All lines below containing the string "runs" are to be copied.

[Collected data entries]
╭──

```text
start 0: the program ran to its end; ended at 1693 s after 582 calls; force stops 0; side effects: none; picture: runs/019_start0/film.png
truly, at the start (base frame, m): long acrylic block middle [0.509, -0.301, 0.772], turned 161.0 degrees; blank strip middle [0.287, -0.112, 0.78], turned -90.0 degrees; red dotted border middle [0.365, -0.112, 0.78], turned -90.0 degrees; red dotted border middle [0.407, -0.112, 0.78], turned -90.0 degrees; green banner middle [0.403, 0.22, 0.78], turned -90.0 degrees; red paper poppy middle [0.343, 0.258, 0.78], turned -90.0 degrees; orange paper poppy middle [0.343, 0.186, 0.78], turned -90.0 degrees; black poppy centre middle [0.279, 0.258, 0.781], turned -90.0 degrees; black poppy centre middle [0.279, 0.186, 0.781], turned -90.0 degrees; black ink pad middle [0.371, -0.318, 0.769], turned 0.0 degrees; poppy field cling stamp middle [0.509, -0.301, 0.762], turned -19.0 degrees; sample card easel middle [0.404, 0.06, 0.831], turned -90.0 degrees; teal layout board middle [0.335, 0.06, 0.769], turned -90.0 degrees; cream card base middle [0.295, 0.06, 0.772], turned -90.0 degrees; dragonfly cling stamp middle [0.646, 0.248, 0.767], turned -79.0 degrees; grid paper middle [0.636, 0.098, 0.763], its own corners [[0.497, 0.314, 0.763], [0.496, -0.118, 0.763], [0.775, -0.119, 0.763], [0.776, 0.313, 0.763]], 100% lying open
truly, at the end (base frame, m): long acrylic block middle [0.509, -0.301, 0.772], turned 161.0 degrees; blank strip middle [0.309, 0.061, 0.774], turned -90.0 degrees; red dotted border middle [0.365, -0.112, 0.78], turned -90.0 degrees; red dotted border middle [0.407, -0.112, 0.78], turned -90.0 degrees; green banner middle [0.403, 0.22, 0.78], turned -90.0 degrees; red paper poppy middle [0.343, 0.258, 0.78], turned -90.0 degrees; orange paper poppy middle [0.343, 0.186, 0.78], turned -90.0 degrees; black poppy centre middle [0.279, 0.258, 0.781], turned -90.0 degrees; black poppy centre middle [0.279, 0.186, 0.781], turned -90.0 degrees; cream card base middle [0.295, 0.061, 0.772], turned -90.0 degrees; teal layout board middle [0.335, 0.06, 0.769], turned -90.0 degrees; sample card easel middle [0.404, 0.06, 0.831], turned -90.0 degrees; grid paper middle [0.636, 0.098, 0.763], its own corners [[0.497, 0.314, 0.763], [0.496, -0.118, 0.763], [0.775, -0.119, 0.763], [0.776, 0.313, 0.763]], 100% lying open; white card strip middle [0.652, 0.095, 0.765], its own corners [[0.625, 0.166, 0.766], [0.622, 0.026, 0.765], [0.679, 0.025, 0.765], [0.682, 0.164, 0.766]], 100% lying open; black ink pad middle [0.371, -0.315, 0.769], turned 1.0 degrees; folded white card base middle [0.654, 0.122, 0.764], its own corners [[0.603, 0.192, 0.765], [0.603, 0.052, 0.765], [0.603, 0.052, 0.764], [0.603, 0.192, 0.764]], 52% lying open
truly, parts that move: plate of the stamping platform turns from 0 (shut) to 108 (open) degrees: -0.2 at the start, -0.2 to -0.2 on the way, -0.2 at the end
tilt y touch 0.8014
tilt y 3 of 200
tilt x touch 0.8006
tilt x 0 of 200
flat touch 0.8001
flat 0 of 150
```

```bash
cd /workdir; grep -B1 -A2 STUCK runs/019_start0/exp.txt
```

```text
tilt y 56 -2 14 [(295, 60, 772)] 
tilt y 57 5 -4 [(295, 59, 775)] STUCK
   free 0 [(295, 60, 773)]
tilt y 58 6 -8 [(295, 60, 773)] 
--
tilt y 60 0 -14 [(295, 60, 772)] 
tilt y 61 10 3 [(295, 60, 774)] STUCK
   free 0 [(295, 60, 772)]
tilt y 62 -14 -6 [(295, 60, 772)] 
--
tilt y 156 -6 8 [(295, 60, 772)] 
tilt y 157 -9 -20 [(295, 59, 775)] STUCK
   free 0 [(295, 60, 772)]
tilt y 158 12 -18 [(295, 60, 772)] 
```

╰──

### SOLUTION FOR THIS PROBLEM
start 0: the program ran to its end; ended at 1693 s after 582 calls; force stops 0; side effects: none; picture: runs/019_start0/film.png
cd /workdir; grep -B1 -A2 STUCK runs/019_start0/exp.txt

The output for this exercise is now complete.